Now that the goal of winning the Tour has been achieved, what does Pierre Mas have in mind? “Well it was always planned that the support would be for three years so the story has been great. There was a good budget, now the present is the Class40 and the new boat which has a lot of potential.” Says Laure-Amelie Lelong. “This represents an important investment for a company of our size [again they won’t disclose details but a good performance budget in Class40 exceeds 200,000 euros per year, Ed]. And we have a CEO who is very careful, he does not do things on a whim.”

And for Pierre Mas and his team who wish to continue to sail together, now an accomplished  fighting unit galvanised by these three years in the Diam 24, but they maybe don’t stay within the budgetary scope of the Beijaflore. “We have developed a multi-skilled group that wants to continue in high-level sailing, now we must find the resources for a new project,” confirms Mas. But what project ? “It’s complicated, the GC32 or the TS35 [successor of the D35 in 2020, Ed] might be the way, with a fast boat and a development aspect that appeals to everyone, but these are an extra step up in terms of budget. But it might also be offshore racing. I have memories of the Whitbread.
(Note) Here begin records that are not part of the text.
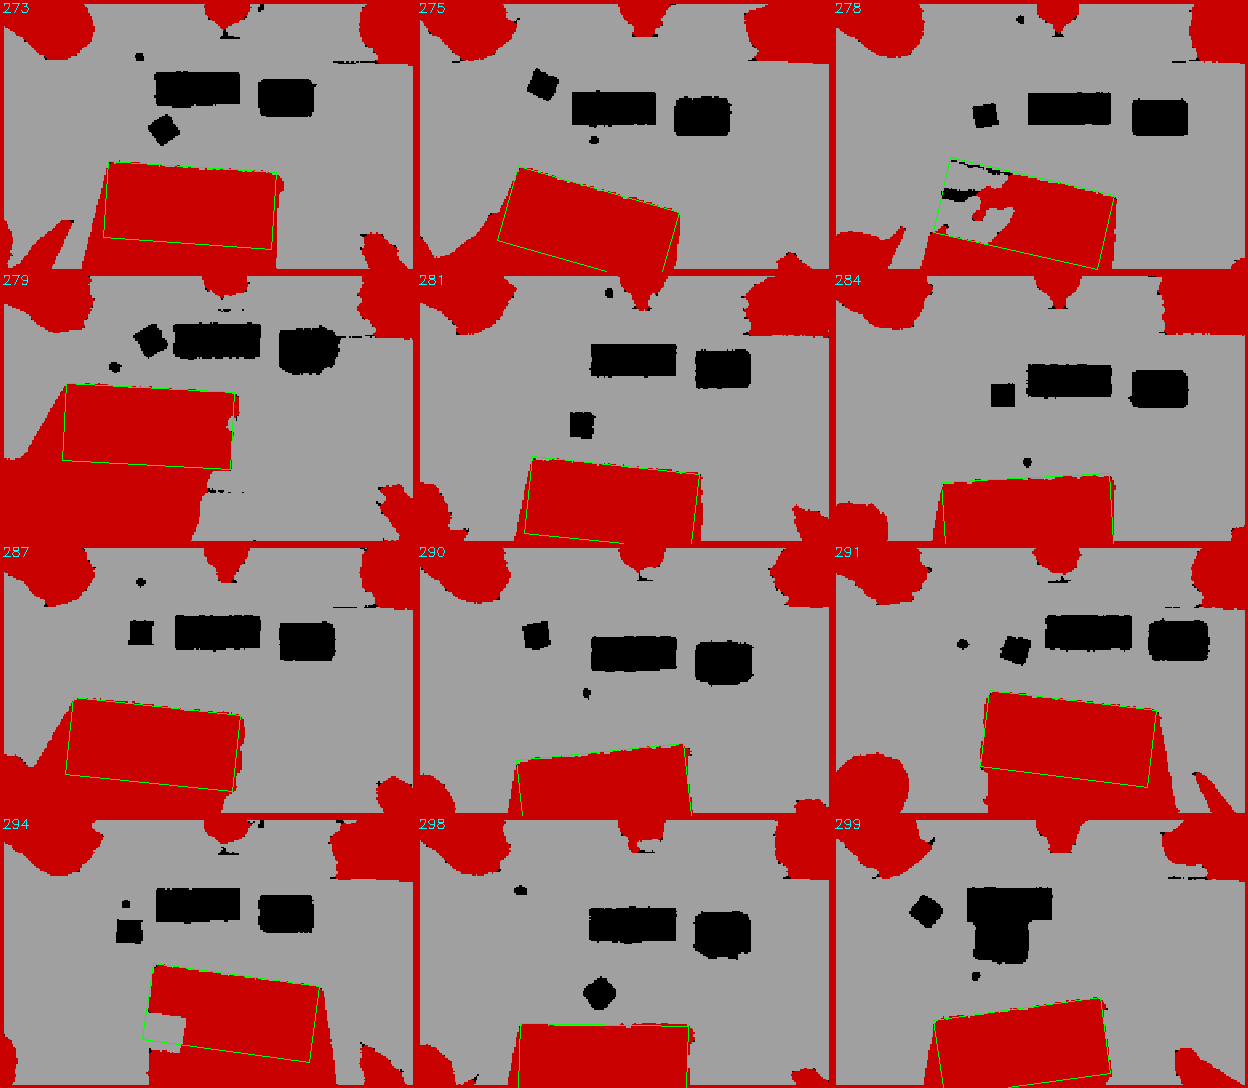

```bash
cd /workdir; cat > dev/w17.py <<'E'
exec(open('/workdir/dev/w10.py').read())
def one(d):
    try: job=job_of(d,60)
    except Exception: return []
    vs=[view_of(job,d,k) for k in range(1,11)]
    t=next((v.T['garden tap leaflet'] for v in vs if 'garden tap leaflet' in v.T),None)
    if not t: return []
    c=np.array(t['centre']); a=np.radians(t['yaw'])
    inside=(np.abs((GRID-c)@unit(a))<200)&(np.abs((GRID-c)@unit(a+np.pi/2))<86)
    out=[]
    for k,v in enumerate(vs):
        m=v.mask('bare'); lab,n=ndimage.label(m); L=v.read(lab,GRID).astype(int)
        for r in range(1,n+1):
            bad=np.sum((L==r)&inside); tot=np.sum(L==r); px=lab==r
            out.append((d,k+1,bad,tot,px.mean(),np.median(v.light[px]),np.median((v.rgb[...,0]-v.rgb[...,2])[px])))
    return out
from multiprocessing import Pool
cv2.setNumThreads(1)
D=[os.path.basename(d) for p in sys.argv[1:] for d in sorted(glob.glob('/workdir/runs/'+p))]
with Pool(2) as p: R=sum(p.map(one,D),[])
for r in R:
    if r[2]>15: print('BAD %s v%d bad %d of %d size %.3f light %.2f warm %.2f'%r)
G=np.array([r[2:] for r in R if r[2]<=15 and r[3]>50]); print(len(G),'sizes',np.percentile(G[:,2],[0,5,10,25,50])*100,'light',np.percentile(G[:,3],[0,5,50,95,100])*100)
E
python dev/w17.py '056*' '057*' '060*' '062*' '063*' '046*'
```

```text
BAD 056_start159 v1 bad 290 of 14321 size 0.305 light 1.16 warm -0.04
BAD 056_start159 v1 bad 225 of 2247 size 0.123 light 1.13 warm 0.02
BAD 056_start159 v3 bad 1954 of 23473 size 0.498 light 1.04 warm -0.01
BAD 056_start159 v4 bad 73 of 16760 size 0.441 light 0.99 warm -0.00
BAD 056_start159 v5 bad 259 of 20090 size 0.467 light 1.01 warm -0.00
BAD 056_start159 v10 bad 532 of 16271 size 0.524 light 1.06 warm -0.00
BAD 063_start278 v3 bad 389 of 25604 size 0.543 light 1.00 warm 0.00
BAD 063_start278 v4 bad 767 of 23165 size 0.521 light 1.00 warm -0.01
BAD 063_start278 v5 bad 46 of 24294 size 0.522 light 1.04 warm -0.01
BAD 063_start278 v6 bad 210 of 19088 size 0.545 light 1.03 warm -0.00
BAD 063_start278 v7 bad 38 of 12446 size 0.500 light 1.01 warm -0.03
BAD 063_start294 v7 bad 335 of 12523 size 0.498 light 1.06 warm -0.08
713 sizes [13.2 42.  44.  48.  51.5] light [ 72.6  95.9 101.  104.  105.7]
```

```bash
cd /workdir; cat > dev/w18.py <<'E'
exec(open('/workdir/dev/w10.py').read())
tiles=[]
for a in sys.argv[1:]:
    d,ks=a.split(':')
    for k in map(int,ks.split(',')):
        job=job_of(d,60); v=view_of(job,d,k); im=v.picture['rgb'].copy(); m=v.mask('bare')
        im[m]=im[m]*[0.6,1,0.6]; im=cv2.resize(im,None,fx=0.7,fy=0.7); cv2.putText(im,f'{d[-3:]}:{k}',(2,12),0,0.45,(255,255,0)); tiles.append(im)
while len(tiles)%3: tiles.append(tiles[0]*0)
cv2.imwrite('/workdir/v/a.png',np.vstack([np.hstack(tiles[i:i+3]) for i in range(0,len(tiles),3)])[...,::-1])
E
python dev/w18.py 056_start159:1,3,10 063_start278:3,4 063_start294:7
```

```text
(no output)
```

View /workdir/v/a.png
And the new format of The Ocean Race at two levels is quite tempting. The VO65 project is well matched to our objectives, it would allow us to evolve the group and the overall structure. ”

Such a project requires than ten million euros at least which is a significant step up, particularly given that the team wants to continue to compete at the top level: “What interests us is to have the means to win. That was the case with Beijaflore. I have done too America Cup programmes on the cheap, where you put a lot of energy but you are disqualified before the start just because of the budget limitations. I do not want to do that stuff again “, concludes Pierre Mas.